Технополис завтра
Самое важное. Самое полезное. Самое интересное...
Новости Интересное

На палубах авианосцев "холодной войны": комментарии

Комментарии специалистов Николая Никуленко, Владимира Ульянича, Валерия Бабича к статье На палубах авианосцев "холодной войны"

Часть 1  Часть 2 Часть 3

Комментарий Николая Никуленко, подполковника в отставке, лётчика-вертикальщика:

Cейчас, думаю, это далеко не всем интересно, пожалуй, только тем, кто в этом варился... И то я не уверен... Да и уходят мужики уже в небесные эскадрильи... Порастает все быльем.

По поводу терминов - я никогда не слышал, чтобы употребляли слово "найтовят", всегда говорили - "швартуют". Да и места для крепления самолетов на палубе всегда называли швартовочными узлами (такие типа замочных скважин прорези на палубе для закрепления собственно швартовочных приспособлений). Вроде так... Хотя за абсолютную точность не ручаюсь, может, и память уже подводит... Самолеты "швартовали" как на полетной палубе, так и на земле (на газовочной площадке, где гоняли двигатели).

 

Комментарий Владимира Ульянича, капитана 1 ранга в отставке, автора книги "В кругах "Минска"":

 

Мне невероятно понравилось то, что ты сделал. Этот такой, в чём-то даже “непричёсанный” диалог дорогого стоит! Читателю ничего не навязывают, не направляют в нужную колею, а дают возможность самим думать, вспоминать, анализировать, ностальгировать... И во многом не на уровне событийности, а на каких-то эмоциональных восприятиях возвращения туда, где тебе не было безразлично и о чём ты до сих пор не можешь рассуждать бесстрастно.

Я вспоминаю свою первую встречу с авианосцами в ноябре 1975-года на учениях ОВМС НАТО “Ocean Safari”. Вначале это был “Индепенденс”. Мы его искали на выходе из Скагеррака почти сутки при наличии каких-то разведданных. Это было первое потрясение: не всё так просто в океане. А затем началось непосредственное слежение. Штормовая Атлантика, двухсменка для абсолютно всех категорий команды – это было приличным испытанием. Мы находились внутри многокорабельной армады под флагами разных стран, которая шла в совершенно непонятном, казалось бы, хаотичном строю. Но в то же время она синхронно маневрировала и полёты... полёты... полёты... Все офицеры, включая политработников, были расписаны в группах записи у экранов, пеленгаторов, фиксировали все события с секундной точностью.

Необходимо отметить, что американцы сами вышли на связь. Сигнальщики стали принимать “световые” семафоры, но вначале не поняли, что они на английском языке. Да и сигнальные прожектора отличались от наших цветом сигнала. Мы совершали межфлотский переход, в эту передрягу попали внепланово, поэтому на борту не было переводчиков.

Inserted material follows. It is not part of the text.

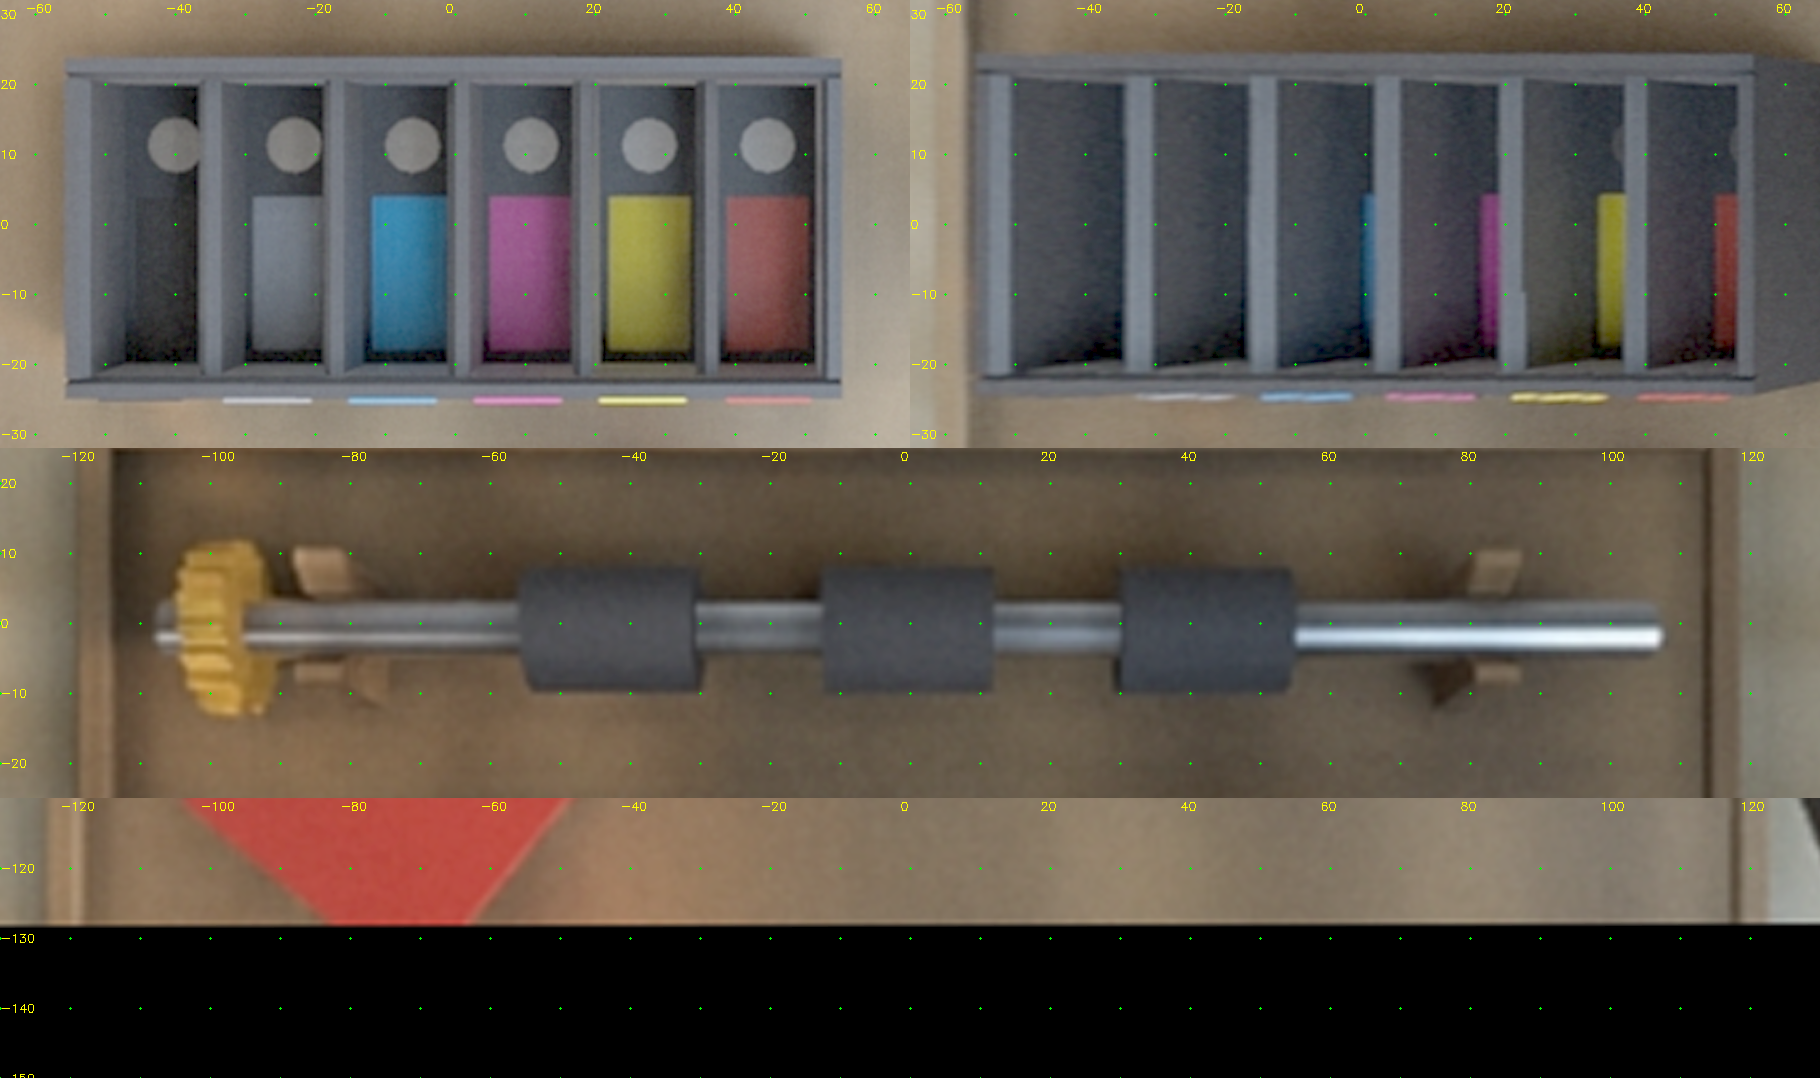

Командир путём “опроса населения” сколотил небольшую офицерскую группу из “владеющих английским со словарём”, и диалог вскоре нами был подхвачен. Командир АВМ передал привет нашему командиру, поздравил с Праздником 7 ноября и извинился, что спокойно праздновать нам не удастся, так как у него в плане “демонстрация” в честь этого события. И начались полёты! Это было настоящее шоу! Мы шли на его курсовом градусов 110-120 по одному из бортов, иногда сближаясь на 20 кбт. Количество самолётов на экранах радаров превышало всякие нормы приличия. О навигационных радарах я уже говорил. И в таком режиме суток пять.

За пять минут до каждого поворота мы получали семафор об этом с указанием следующего курса, а затем и о непосредственном повороте. В той катавасии это было совершенно нелишним, в особенности, в ночное время. Запомнился один из последних “семафоров” (близко к тексту): “Командир, вы несколько суток не спали, можете отдохнуть. Гарантирую отсутствие эволюций до 06.00”. И слово своё сдержал. В районе указанного времени мы получили семафор: “Через 5 минут поворот на курс…”  Мы отвечали, как могли. В основном, благодарили односложными репликами. Чем была вызвана такая вежливость вероятного противника, можно только предположить. Здесь много факторов могло иметь место: и забота о своей навигационной безопасности, и недавно подписанные соглашения о предупреждении инцидентов на море между нашими странами.

Как-то где-то в глубине души теплилось чувство, что мы братья по профессии, что относимся друг к другу с уважением, несмотря на все различия между нами. И надеялись, что взаимная интеллигентность (если это можно так назвать), уважение к человеческой сущности друг друга никогда не позволят нашим армиям и странам перейти ту черту, за которой уже ничего нет. Мне было 25 лет... Я ещё не знал, что мир значительно сложнее, чем я его представляю себе.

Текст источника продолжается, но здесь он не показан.